La morada de las piedras

La proa del bote se clavó con un fuerte crujido en la playa pedregosa y los guijarros de la orilla soltaron un gemido y rasparon la parte inferior de la embarcación. Dos de los remeros saltaron al agua y arrastraron el bote unos pocos pasos más. Una vez que lo tuvieron firmemente encallado, se apresuraron a subirse de nuevo, como si el agua les causara un intenso dolor. Jezal no se lo podía echar del todo en cara. La isla de los confines del Mundo, el destino final de su viaje, el lugar al que llamaban Shabulyan, tenía un aspecto bastante intimidatorio.

Un extenso montículo de roca pelada y yerma, azotado por el frío oleaje, que se aferraba a los puntiagudos promontorios y arañaba las playas desabrigadas. Más allá, el terreno ascendía mediante una sucesión de quebrados acantilados y traicioneras laderas de canchales que formaban una amenazadora montaña negra que se recortaba sobre el cielo oscuro.

—¿Quieren bajar a tierra?

Los cuatro remeros no hicieron ademán de moverse y su capitán negó lentamente con la cabeza.

—Se cuentan cosas muy malas de esta isla —dijo en la lengua común, pero con un acento tan cerrado que apenas resultaba inteligible—. Dicen que está maldita. Les esperaremos aquí.

—Puede que tardemos un poco.

—Esperaremos.

Bayaz se encogió de hombros.

—Esperen, pues —bajó del bote y se puso a caminar entre las olas, que le llegaban por la rodilla. Lenta y de mala gana, el resto del grupo le siguió por las aguas heladas en dirección a la playa.

Era un lugar inhóspito y desolado, un lugar propicio sólo para las piedras y el agua helada. Las olas rompían ávidas contra la costa y retrocedían sorbiendo celosas los guijarros de la playa.

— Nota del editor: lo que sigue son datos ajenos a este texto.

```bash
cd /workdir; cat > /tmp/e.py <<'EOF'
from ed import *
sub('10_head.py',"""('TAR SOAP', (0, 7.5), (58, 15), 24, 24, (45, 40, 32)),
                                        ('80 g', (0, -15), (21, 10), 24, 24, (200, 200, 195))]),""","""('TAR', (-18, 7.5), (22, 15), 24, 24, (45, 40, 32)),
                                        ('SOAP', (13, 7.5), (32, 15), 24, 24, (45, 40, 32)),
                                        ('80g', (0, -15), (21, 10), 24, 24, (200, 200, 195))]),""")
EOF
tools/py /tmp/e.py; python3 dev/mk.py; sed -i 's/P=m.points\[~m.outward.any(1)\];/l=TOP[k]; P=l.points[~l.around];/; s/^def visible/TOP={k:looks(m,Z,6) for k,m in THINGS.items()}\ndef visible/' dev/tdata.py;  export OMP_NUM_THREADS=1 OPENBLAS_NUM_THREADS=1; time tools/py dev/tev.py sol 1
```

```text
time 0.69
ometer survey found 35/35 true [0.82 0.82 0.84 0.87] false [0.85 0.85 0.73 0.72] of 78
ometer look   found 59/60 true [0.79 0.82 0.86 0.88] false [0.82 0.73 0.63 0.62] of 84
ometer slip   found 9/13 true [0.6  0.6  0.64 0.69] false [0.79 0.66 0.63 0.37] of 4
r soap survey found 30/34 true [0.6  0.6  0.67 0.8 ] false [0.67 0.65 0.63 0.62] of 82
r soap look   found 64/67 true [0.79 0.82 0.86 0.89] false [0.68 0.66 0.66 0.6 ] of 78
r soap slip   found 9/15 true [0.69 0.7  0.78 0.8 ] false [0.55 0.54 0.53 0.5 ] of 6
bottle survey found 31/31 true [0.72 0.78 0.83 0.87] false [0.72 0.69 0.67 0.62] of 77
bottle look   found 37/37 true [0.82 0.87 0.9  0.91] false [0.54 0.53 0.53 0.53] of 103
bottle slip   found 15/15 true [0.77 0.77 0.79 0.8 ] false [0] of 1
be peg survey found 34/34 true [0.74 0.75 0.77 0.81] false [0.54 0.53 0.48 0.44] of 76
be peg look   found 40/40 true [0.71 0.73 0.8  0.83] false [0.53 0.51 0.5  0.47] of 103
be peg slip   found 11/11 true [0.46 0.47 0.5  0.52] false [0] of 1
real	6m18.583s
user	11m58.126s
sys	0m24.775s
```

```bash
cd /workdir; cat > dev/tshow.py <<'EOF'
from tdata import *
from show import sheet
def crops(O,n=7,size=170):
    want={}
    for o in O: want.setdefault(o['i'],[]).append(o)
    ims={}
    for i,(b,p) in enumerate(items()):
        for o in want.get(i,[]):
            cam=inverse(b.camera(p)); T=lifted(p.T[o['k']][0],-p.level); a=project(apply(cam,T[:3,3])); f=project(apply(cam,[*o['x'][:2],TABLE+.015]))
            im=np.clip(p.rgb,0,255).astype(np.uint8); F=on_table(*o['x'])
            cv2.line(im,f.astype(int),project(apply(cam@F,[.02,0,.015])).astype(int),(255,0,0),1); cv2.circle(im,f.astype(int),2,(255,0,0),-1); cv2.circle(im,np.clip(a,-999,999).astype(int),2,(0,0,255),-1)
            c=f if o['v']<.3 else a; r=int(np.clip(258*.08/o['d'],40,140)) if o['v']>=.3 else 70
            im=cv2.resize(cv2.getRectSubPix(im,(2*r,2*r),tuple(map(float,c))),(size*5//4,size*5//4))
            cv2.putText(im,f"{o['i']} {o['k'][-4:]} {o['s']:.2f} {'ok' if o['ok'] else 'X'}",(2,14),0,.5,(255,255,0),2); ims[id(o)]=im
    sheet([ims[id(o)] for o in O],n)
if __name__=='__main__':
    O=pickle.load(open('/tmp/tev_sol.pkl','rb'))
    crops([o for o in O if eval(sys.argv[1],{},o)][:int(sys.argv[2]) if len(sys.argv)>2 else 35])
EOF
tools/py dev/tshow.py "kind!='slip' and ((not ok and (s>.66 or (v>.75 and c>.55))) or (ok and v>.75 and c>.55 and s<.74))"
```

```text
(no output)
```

Un viento implacable azotaba la tierra yerma y atravesaba los pantalones empapados de Jezal, revolviéndole el cabello, metiéndoselo en los ojos, helándole hasta los tuétanos. Le arrebataba cualquier entusiasmo que pudiera sentir por haber llegado al final de su viaje. Se colaba por las grietas y las oquedades de las rocas y las hacía cantar, suspirar y gemir formando un lúgubre coro.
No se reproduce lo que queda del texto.